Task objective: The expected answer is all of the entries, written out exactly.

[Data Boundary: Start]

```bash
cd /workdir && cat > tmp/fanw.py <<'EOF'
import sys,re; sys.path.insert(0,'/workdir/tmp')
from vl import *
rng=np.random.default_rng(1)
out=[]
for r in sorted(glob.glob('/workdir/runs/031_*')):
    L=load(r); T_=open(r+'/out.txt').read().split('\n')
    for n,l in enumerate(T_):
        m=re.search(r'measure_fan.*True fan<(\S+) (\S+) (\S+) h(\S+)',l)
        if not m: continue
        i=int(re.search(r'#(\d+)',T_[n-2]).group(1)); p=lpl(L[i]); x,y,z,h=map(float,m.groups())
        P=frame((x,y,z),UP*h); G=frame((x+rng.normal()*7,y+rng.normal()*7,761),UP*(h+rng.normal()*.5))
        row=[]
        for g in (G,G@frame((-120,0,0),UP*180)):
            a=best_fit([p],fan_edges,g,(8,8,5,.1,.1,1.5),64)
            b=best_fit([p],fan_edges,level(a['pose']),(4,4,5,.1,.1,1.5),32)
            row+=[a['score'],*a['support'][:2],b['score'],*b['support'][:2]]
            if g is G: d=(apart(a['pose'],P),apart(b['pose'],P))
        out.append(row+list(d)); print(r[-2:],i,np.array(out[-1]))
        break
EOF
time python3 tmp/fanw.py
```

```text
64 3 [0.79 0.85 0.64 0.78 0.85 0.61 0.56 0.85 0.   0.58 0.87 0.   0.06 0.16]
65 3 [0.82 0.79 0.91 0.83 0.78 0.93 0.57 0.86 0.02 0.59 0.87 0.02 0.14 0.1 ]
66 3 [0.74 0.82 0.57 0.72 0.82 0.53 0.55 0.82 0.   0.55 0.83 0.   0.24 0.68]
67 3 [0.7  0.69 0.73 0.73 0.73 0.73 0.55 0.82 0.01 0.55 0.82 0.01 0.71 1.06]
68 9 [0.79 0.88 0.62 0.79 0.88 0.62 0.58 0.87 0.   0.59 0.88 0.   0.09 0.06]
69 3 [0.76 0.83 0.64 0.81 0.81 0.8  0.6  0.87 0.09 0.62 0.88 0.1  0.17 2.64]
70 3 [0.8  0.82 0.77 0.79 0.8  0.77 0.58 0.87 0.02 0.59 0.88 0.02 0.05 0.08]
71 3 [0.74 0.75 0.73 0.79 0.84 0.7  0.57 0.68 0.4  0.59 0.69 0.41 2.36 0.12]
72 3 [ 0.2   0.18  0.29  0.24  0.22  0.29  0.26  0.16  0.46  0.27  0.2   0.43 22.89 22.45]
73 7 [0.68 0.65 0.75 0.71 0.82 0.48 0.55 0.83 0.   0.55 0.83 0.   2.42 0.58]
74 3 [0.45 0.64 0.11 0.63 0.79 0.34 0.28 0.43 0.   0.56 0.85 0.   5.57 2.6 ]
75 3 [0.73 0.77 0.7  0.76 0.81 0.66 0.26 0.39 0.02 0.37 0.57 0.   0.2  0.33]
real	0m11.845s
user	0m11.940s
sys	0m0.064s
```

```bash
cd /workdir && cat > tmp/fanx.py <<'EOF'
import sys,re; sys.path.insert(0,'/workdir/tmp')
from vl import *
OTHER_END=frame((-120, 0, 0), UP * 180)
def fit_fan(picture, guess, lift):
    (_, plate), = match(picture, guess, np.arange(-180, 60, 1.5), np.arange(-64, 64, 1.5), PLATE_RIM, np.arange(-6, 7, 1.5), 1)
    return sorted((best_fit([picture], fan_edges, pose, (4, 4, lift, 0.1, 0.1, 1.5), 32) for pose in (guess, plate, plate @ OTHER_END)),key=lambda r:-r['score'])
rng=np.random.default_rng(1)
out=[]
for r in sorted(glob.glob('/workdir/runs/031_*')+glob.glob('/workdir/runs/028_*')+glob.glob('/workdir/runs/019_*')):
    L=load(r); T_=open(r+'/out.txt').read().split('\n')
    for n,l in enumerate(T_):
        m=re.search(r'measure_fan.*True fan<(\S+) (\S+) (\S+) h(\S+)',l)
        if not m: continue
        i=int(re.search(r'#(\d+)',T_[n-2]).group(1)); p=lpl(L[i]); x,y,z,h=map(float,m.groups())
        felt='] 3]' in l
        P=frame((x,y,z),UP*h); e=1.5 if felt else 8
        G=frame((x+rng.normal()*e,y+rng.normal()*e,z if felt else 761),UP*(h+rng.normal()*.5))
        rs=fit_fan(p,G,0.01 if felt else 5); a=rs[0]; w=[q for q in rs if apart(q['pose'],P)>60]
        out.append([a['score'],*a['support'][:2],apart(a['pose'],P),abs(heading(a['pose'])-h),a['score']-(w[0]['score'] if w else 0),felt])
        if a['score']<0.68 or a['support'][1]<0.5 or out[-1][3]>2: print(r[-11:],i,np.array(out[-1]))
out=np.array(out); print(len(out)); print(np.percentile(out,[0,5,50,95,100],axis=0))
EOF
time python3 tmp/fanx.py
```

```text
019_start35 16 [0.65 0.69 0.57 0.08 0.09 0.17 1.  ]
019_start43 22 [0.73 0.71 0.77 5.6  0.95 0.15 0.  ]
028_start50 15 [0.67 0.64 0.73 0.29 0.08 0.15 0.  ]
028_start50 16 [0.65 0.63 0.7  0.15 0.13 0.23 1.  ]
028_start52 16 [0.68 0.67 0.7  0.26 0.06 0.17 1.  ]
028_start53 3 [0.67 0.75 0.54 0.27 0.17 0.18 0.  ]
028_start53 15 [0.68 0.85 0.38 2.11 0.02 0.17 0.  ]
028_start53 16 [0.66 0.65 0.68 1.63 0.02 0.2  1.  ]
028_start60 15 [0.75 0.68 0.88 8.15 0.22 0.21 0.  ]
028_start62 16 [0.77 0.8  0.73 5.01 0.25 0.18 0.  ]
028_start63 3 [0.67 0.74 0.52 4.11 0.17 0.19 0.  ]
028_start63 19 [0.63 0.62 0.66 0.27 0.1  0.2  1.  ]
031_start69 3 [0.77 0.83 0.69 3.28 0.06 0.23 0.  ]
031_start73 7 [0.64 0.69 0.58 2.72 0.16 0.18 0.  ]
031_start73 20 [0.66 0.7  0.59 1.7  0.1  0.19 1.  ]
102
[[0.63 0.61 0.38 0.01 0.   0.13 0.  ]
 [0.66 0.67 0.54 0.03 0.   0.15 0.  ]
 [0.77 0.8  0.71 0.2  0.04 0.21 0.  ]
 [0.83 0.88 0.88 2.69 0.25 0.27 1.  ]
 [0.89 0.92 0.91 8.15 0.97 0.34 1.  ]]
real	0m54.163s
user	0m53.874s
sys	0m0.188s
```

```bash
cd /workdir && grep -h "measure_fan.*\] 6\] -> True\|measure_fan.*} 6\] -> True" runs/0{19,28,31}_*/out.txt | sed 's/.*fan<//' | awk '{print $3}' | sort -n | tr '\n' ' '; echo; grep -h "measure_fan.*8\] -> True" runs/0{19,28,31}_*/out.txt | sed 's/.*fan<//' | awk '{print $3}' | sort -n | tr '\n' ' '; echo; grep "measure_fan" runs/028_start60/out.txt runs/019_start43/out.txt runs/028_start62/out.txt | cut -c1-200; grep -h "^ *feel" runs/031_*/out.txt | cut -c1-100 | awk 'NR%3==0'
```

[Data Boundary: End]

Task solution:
```bash
cd /workdir && cat > tmp/fanw.py <<'EOF'
import sys,re; sys.path.insert(0,'/workdir/tmp')
from vl import *
rng=np.random.default_rng(1)
out=[]
for r in sorted(glob.glob('/workdir/runs/031_*')):
    L=load(r); T_=open(r+'/out.txt').read().split('\n')
    for n,l in enumerate(T_):
        m=re.search(r'measure_fan.*True fan<(\S+) (\S+) (\S+) h(\S+)',l)
        if not m: continue
        i=int(re.search(r'#(\d+)',T_[n-2]).group(1)); p=lpl(L[i]); x,y,z,h=map(float,m.groups())
        P=frame((x,y,z),UP*h); G=frame((x+rng.normal()*7,y+rng.normal()*7,761),UP*(h+rng.normal()*.5))
        row=[]
        for g in (G,G@frame((-120,0,0),UP*180)):
            a=best_fit([p],fan_edges,g,(8,8,5,.1,.1,1.5),64)
            b=best_fit([p],fan_edges,level(a['pose']),(4,4,5,.1,.1,1.5),32)
            row+=[a['score'],*a['support'][:2],b['score'],*b['support'][:2]]
            if g is G: d=(apart(a['pose'],P),apart(b['pose'],P))
        out.append(row+list(d)); print(r[-2:],i,np.array(out[-1]))
        break
EOF
time python3 tmp/fanw.py
```

```text
64 3 [0.79 0.85 0.64 0.78 0.85 0.61 0.56 0.85 0.   0.58 0.87 0.   0.06 0.16]
65 3 [0.82 0.79 0.91 0.83 0.78 0.93 0.57 0.86 0.02 0.59 0.87 0.02 0.14 0.1 ]
66 3 [0.74 0.82 0.57 0.72 0.82 0.53 0.55 0.82 0.   0.55 0.83 0.   0.24 0.68]
67 3 [0.7  0.69 0.73 0.73 0.73 0.73 0.55 0.82 0.01 0.55 0.82 0.01 0.71 1.06]
68 9 [0.79 0.88 0.62 0.79 0.88 0.62 0.58 0.87 0.   0.59 0.88 0.   0.09 0.06]
69 3 [0.76 0.83 0.64 0.81 0.81 0.8  0.6  0.87 0.09 0.62 0.88 0.1  0.17 2.64]
70 3 [0.8  0.82 0.77 0.79 0.8  0.77 0.58 0.87 0.02 0.59 0.88 0.02 0.05 0.08]
71 3 [0.74 0.75 0.73 0.79 0.84 0.7  0.57 0.68 0.4  0.59 0.69 0.41 2.36 0.12]
72 3 [ 0.2   0.18  0.29  0.24  0.22  0.29  0.26  0.16  0.46  0.27  0.2   0.43 22.89 22.45]
73 7 [0.68 0.65 0.75 0.71 0.82 0.48 0.55 0.83 0.   0.55 0.83 0.   2.42 0.58]
74 3 [0.45 0.64 0.11 0.63 0.79 0.34 0.28 0.43 0.   0.56 0.85 0.   5.57 2.6 ]
75 3 [0.73 0.77 0.7  0.76 0.81 0.66 0.26 0.39 0.02 0.37 0.57 0.   0.2  0.33]
real	0m11.845s
user	0m11.940s
sys	0m0.064s
```

```bash
cd /workdir && cat > tmp/fanx.py <<'EOF'
import sys,re; sys.path.insert(0,'/workdir/tmp')
from vl import *
OTHER_END=frame((-120, 0, 0), UP * 180)
def fit_fan(picture, guess, lift):
    (_, plate), = match(picture, guess, np.arange(-180, 60, 1.5), np.arange(-64, 64, 1.5), PLATE_RIM, np.arange(-6, 7, 1.5), 1)
    return sorted((best_fit([picture], fan_edges, pose, (4, 4, lift, 0.1, 0.1, 1.5), 32) for pose in (guess, plate, plate @ OTHER_END)),key=lambda r:-r['score'])
rng=np.random.default_rng(1)
out=[]
for r in sorted(glob.glob('/workdir/runs/031_*')+glob.glob('/workdir/runs/028_*')+glob.glob('/workdir/runs/019_*')):
    L=load(r); T_=open(r+'/out.txt').read().split('\n')
    for n,l in enumerate(T_):
        m=re.search(r'measure_fan.*True fan<(\S+) (\S+) (\S+) h(\S+)',l)
        if not m: continue
        i=int(re.search(r'#(\d+)',T_[n-2]).group(1)); p=lpl(L[i]); x,y,z,h=map(float,m.groups())
        felt='] 3]' in l
        P=frame((x,y,z),UP*h); e=1.5 if felt else 8
        G=frame((x+rng.normal()*e,y+rng.normal()*e,z if felt else 761),UP*(h+rng.normal()*.5))
        rs=fit_fan(p,G,0.01 if felt else 5); a=rs[0]; w=[q for q in rs if apart(q['pose'],P)>60]
        out.append([a['score'],*a['support'][:2],apart(a['pose'],P),abs(heading(a['pose'])-h),a['score']-(w[0]['score'] if w else 0),felt])
        if a['score']<0.68 or a['support'][1]<0.5 or out[-1][3]>2: print(r[-11:],i,np.array(out[-1]))
out=np.array(out); print(len(out)); print(np.percentile(out,[0,5,50,95,100],axis=0))
EOF
time python3 tmp/fanx.py
```

```text
019_start35 16 [0.65 0.69 0.57 0.08 0.09 0.17 1.  ]
019_start43 22 [0.73 0.71 0.77 5.6  0.95 0.15 0.  ]
028_start50 15 [0.67 0.64 0.73 0.29 0.08 0.15 0.  ]
028_start50 16 [0.65 0.63 0.7  0.15 0.13 0.23 1.  ]
028_start52 16 [0.68 0.67 0.7  0.26 0.06 0.17 1.  ]
028_start53 3 [0.67 0.75 0.54 0.27 0.17 0.18 0.  ]
028_start53 15 [0.68 0.85 0.38 2.11 0.02 0.17 0.  ]
028_start53 16 [0.66 0.65 0.68 1.63 0.02 0.2  1.  ]
028_start60 15 [0.75 0.68 0.88 8.15 0.22 0.21 0.  ]
028_start62 16 [0.77 0.8  0.73 5.01 0.25 0.18 0.  ]
028_start63 3 [0.67 0.74 0.52 4.11 0.17 0.19 0.  ]
028_start63 19 [0.63 0.62 0.66 0.27 0.1  0.2  1.  ]
031_start69 3 [0.77 0.83 0.69 3.28 0.06 0.23 0.  ]
031_start73 7 [0.64 0.69 0.58 2.72 0.16 0.18 0.  ]
031_start73 20 [0.66 0.7  0.59 1.7  0.1  0.19 1.  ]
102
[[0.63 0.61 0.38 0.01 0.   0.13 0.  ]
 [0.66 0.67 0.54 0.03 0.   0.15 0.  ]
 [0.77 0.8  0.71 0.2  0.04 0.21 0.  ]
 [0.83 0.88 0.88 2.69 0.25 0.27 1.  ]
 [0.89 0.92 0.91 8.15 0.97 0.34 1.  ]]
real	0m54.163s
user	0m53.874s
sys	0m0.188s
```

```bash
cd /workdir && grep -h "measure_fan.*\] 6\] -> True\|measure_fan.*} 6\] -> True" runs/0{19,28,31}_*/out.txt | sed 's/.*fan<//' | awk '{print $3}' | sort -n | tr '\n' ' '; echo; grep -h "measure_fan.*8\] -> True" runs/0{19,28,31}_*/out.txt | sed 's/.*fan<//' | awk '{print $3}' | sort -n | tr '\n' ' '; echo; grep "measure_fan" runs/028_start60/out.txt runs/019_start43/out.txt runs/028_start62/out.txt | cut -c1-200; grep -h "^ *feel" runs/031_*/out.txt | cut -c1-100 | awk 'NR%3==0'
```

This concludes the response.